80 % des paysans du Nigeria et du Ghana sont des petits paysans qui ne sont pas dans le modernisme. Le Ghana est membre du ROPPA depuis 5 ans. Initialement seulement des femmes transformatrices de poissons, et quelques petits paysans ont y participer. Maintenant, le ROPPA au Ghana s’est élargi pour rassembler l’ensemble des agriculteurs dans sa nouvelle plate-forme.
Pour le Nigeria, il faut être patient ; le processus est un peu plus lent. Nous avons un partenaire qui est un Docteur, un pédiatre qui a fermé sa clinique pour faire un champ de manioc. Parce qu’il a vu que les ordonnances qu’il prescrivait, ne soignaient pas les enfants et que la plupart des maladies, c’est la faim, la malnutrition. Il a créé des unions dans 10 États et quand on a fait le sommet à Niamey pour la sécurité alimentaire, il y avait une Délégation de 12 personnes du Nigeria qui était là. On ne construit pas en un jour. On n’a pas fait l’Union européenne à 27 pays du premier coup ; on a commencé à 6. Nous sommes dans un processus de construction qui s’appuie sur notre histoire et nos cultures. D’ailleurs, quand nous allons au Nigeria, la plupart du temps on ne parle pas l’anglais mais le haussa. Quand nous allons au Ghana, on parle mandingue ou le yoruba, en Gambie le mandingue, en Guinée Bissau la même chose. Le ROPPA, c’est l’Afrique de l’Ouest.

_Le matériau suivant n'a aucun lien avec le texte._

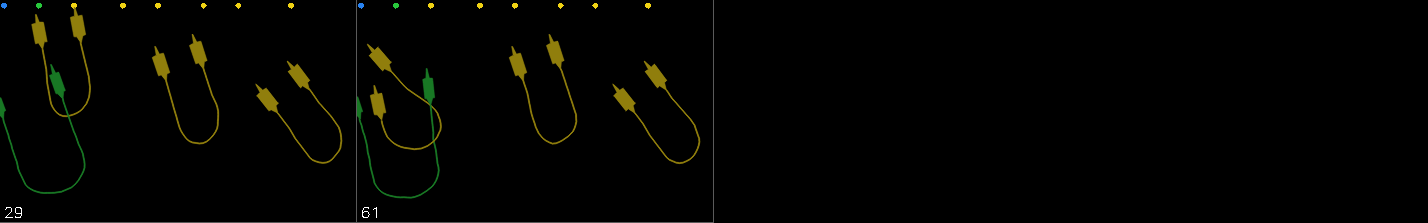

Vous avez manifestement besoin de tribunes pour faire avancer la cause paysanne. De quoi d’autre avez-vous besoin ?
Je voudrais qu’on puisse aller plus loin dans la facilitation du dialogue politique. Le ROPPA a besoin de débattre avec les responsables des agences de coopération pour créer des synergies et pour assurer l’équité et l’harmonisation des différents projets financés par les bailleurs. C’est crucial pour nous. Nous n’avons pas uniquement besoin de financements des bailleurs de fonds.
Permettez-moi de vous rappeler que c’est le rôle du Club et que sa fonction d’interface, celle qu’il a beaucoup jouée dans le passé, doit être davantage développée. C’est dans des endroits comme le Club que nous pouvons faire passer nos messages. Par exemple, encore une fois, que le développement n’est pas un phénomène de mode. Quand j’entends tout ce bruit qu’on fait actuellement autour du changement climatique, j’ai envie de rappeler que nous travaillons sur cette problématique depuis 1973, avec le CILSS et avec le Club. Je pense que nous devons aujourd’hui saisir cette occasion pour capitaliser ces analyses. Beaucoup de bailleurs de fonds sont dans une dynamique comme si tout était à inventer. Il est important de « sortir les archives » pour informer le monde. De mon point de vue, c’est une des limites des bailleurs ; ils ont une capacité d’effacer la mémoire qui est unique.